This article appeared in the Summer 2022 issue of Connections, the online journal of the Association of Math Teacher Educators.

Every mathematics teacher is familiar with students who just cannot seem to succeed, no matter how often they practice. They learn material on Monday, but forget the topic by Friday. No matter the direct instruction, game play, or small group intervention, they are consistently stumped by basic facts or problem-solving procedures. Place value, telling time, and handling money are a mystery to them. These children may have dyscalculia.

Dyscalculia is a Specific Learning Disorder (SLD) related to learning and remembering mathematics. It is identified through neuropsychological evaluations, a score below the 30th percentile on standardized math tests, or when students with average intelligence perform mathematics two grade levels below their peers (Landerl, et al., 2004). Many educators have never heard of dyscalculia, and this needs to change. Dyscalculia awareness should be incorporated into mathematics teacher training programs.

Understanding SLD’s is important for all educators, not just Special Education majors. More students than ever before are placed in general education classrooms staffed by teachers who do not understand their learning challenges (Conderman & Hedin, 2012). Currently, 70% of students with Specific Learning Disorders like dyscalculia, dyslexia, and dysgraphia are placed in general education classrooms, but many teachers feel unprepared, undertrained, and overwhelmed by their special education students (Conderman & Hedin, 2012). This is frustrating for teachers and students alike. Luckily, supporting students with dyscalculia is easy (although counter intuitive to many mathematics educators): properly addressing dyscalculia requires allowing the use of 1-100 charts, times tables lists, reference sheets, and calculators for students in all grades, and for all mathematics work.

A 2017 survey conducted by Horowitz, Rawe, & Whittaker found that 30% of general education teachers attribute failure in mathematics to a lack of student effort rather than to learning disabilities. Of course, it is hard for educators to understand the challenges of a disability that isn’t fully understood by researchers. It is universally accepted that dyscalculia primarily affects the parietal lobe, where we store mathematics information in the brain. Many researchers, including Cherasaro, Reale, Haystead, and Marzano (2015), believe that dyscalculia deficiencies are due to coding issues that occur during mathematics instruction, specifically coding between Arabic numerals, written word form, and object representation . Others feel there may be an underlying core issue in mathematics comprehension (Butterworth, et al., 2011). In either case, people with dyscalculia do not develop automaticity, have trouble subitizing, and use immature methods of problem solving compared to their peers. For example, one indicator of dyscalculia is a reliance on finger counting long after other students have progressed to more advanced algorithms for computing (Piazzi, et al., 2010). We know that students with dyscalculia have persistent mathematical deficits and are resistant to traditional instructional methods and common interventions (Piazzi, et al., 2010). We know that dyscalculia affects 10% of the population– about 5 million K-12 students in the United States— the same rate as dyslexia.
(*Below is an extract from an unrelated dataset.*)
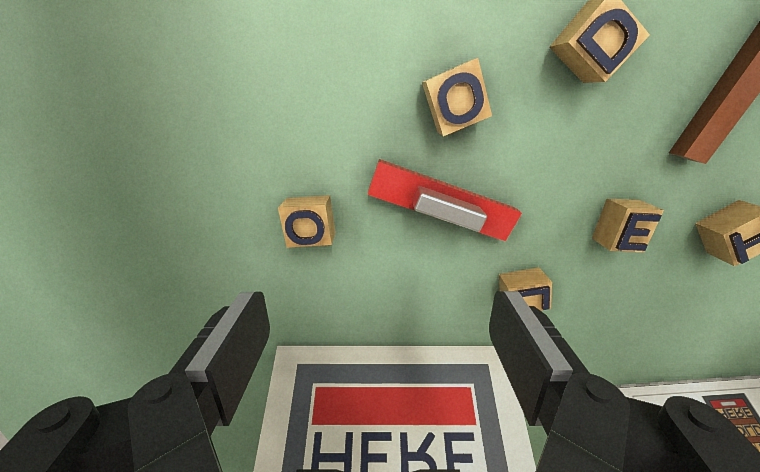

Dyscalculia versus Low Numeracy

Dyscalculia is commonly misinterpreted as low numeracy. These issues share a similar presentation: poor mathematics performance. However, low numeracy is a temporary condition stemming from external issues, rather than a lifelong condition related to neurological or cognitive differences. While children with low numeracy struggle to perform operations, follow mathematical procedures, and learn basic arithmetic facts, they can permanently improve performance and retention through classroom interventions like extra practice (Geary, 2011). This happens because the mathematics-related deficits common to

low numeracy are not related to cognitive deficits, working memory, or processing speed (Ashcraft & Kirk, 2001). Rather, they are attributed to poor instruction or insufficient early exposure to numbers and mathematical concepts (Geary, 2011). Children with low numeracy demonstrate problems with number sense and mathematical operations, but do not experience task-specific difficulties in telling time, learning place value, or forgetting information over time, the way those with dyscalculia do (Ashcraft & Kirk, 2001). By examining student performance in these key areas, teachers can better identify temporary issues versus foundational differences.

Dyscalculia in the Mathematics Classroom

It is crucial that general education educators have a better understanding of neurodiverse learners, whose needs are fundamentally different from the needs of other special education students. Special education theories commonly rely on Behaviorism, championed by Bandura, Skinner, and others. Behaviorism focuses on actions, studying the cause and effect of repeated behaviors, and recommending methods of altering inappropriate or unwanted behaviors (Lenjani, 2016). This approach has many beneficial applications but fails to address the inherent deficiencies of dyscalculia, namely, weakened

retention of mathematics facts and a lack of recall of learned information. The most consistently observed signs of dyscalculia are impaired arithmetic fact retrieval and continuing to use inefficient strategies (i.e., counting from 1 every time, rather than counting on from a number) long after their typically developing peers have progressed to memory-based strategies (Price & Ansari, 2013). This slows students down and impedes their ability to focus on vocabulary (i.e., perimeter, area, and volume) or concepts (factoring quadratics or identifying asymptotes, for example). Allowing students to use calculators or reference a list of times tables can free up working memory and reduce cognitive load so they can get more out of a given lesson.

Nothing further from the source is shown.